I’m sure I’m not the only Mom who’s feeling the guilt of fitness. Especially being in my early 30s, just like investing in a retirement fund, I know I need to invest in my body for my daughter’s sake.
And that’s another reason why I love Drew Barrymore. When interviewed by USA Today, she stood up for “real” baby bodies and the impossible expectations of finding your old body back so quick (I’m totally thumbing my nose at you, V.).
“It takes time. Screw these impossible expectations. I’m doing it very healthy and sensibly. You gotta be nice to yourself. What kind of parent are you going to be if you’re to be berating yourself in the mirror? I want to instill in her that when she’s happy on the inside she’ll be the most beautiful on the outside. I have to live by that same mantra and it’s a lot easier because I get to eat,” says Barrymore.
Rock on, Drew.

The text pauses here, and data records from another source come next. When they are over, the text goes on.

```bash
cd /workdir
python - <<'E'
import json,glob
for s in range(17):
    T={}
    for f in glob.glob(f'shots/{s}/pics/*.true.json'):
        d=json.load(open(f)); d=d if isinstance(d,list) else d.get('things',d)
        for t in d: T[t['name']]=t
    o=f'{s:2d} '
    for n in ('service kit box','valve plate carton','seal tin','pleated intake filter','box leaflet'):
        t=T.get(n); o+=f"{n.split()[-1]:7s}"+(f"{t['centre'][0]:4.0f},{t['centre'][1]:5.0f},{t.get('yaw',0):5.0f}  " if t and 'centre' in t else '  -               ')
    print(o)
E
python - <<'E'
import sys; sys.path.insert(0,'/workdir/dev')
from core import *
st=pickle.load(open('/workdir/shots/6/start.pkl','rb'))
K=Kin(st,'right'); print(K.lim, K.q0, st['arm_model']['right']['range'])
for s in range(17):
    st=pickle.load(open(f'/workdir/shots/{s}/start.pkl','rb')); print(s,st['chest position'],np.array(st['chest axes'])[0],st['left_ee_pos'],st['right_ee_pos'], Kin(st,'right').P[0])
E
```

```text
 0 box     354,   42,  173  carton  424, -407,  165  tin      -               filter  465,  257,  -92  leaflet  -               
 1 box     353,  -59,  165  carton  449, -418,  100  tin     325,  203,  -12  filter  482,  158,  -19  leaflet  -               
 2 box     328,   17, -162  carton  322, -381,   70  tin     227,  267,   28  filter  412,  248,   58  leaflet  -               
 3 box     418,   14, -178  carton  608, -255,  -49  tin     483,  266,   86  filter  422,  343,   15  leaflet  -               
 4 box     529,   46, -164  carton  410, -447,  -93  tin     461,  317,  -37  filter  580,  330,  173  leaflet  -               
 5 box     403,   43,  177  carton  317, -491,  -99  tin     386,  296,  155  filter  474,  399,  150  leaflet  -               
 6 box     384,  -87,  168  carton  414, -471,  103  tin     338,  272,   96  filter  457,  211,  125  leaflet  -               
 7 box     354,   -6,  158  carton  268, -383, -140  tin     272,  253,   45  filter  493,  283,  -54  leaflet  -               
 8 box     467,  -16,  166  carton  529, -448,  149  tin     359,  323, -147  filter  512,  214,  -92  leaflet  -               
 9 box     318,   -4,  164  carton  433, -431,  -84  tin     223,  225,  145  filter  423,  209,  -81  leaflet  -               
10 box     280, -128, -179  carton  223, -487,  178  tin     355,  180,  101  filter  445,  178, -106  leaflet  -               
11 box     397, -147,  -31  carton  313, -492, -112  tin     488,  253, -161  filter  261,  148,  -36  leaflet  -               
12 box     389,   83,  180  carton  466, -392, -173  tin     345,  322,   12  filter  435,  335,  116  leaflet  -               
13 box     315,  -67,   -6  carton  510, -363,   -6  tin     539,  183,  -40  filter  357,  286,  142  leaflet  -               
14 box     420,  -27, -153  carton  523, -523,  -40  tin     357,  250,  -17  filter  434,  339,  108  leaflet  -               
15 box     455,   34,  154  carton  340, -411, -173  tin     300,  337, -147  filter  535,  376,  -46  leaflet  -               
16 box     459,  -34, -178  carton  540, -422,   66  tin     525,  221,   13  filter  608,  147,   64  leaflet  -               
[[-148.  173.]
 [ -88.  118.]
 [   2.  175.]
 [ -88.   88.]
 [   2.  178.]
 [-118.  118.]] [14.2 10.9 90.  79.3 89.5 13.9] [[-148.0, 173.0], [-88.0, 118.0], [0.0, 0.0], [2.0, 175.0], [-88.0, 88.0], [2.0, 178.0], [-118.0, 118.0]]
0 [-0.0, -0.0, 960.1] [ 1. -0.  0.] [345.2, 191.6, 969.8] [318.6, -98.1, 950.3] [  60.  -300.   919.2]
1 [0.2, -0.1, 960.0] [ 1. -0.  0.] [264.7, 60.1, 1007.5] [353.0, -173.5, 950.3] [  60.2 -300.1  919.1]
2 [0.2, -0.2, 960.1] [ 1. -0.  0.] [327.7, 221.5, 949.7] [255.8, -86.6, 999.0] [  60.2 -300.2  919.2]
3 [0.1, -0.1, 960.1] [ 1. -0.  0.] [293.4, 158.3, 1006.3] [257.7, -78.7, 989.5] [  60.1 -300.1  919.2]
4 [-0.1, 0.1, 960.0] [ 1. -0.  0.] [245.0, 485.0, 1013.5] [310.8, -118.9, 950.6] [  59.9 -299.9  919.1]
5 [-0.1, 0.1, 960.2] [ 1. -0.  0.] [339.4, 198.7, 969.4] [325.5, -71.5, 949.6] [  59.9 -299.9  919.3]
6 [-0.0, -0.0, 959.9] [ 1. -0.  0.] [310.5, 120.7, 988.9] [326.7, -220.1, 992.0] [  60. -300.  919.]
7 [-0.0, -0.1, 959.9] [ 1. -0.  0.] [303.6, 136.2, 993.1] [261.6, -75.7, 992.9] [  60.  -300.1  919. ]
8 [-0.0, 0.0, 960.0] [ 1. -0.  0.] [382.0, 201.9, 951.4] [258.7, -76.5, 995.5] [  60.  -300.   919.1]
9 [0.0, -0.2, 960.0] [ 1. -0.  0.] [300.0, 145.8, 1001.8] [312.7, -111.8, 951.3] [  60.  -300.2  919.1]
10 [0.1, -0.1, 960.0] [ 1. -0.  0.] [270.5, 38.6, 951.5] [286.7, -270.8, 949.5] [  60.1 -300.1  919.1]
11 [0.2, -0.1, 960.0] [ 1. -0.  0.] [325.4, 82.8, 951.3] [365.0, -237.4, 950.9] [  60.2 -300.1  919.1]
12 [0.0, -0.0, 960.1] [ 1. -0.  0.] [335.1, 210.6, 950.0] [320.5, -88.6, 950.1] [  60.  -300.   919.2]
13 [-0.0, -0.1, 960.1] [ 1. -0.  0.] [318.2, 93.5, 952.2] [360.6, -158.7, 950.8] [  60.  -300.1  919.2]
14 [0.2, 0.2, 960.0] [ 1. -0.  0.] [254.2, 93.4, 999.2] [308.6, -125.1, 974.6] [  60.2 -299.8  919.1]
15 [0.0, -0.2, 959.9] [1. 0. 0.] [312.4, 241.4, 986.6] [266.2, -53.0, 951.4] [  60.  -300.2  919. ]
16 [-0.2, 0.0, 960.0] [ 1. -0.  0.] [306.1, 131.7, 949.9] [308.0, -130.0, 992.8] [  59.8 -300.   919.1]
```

And rock on flabby orange-peel tummy. Most days I hate you. Some days I look at you like you’re my battle scars. And then when it’s time to pay special attention to my husband, well I don’t like you so much anymore. But that’s a whole other blog post.
So, I guess this is the point where I should stop lamenting and just start dating my yoga mat, right? Ugh…
What did YOU do to get your body back?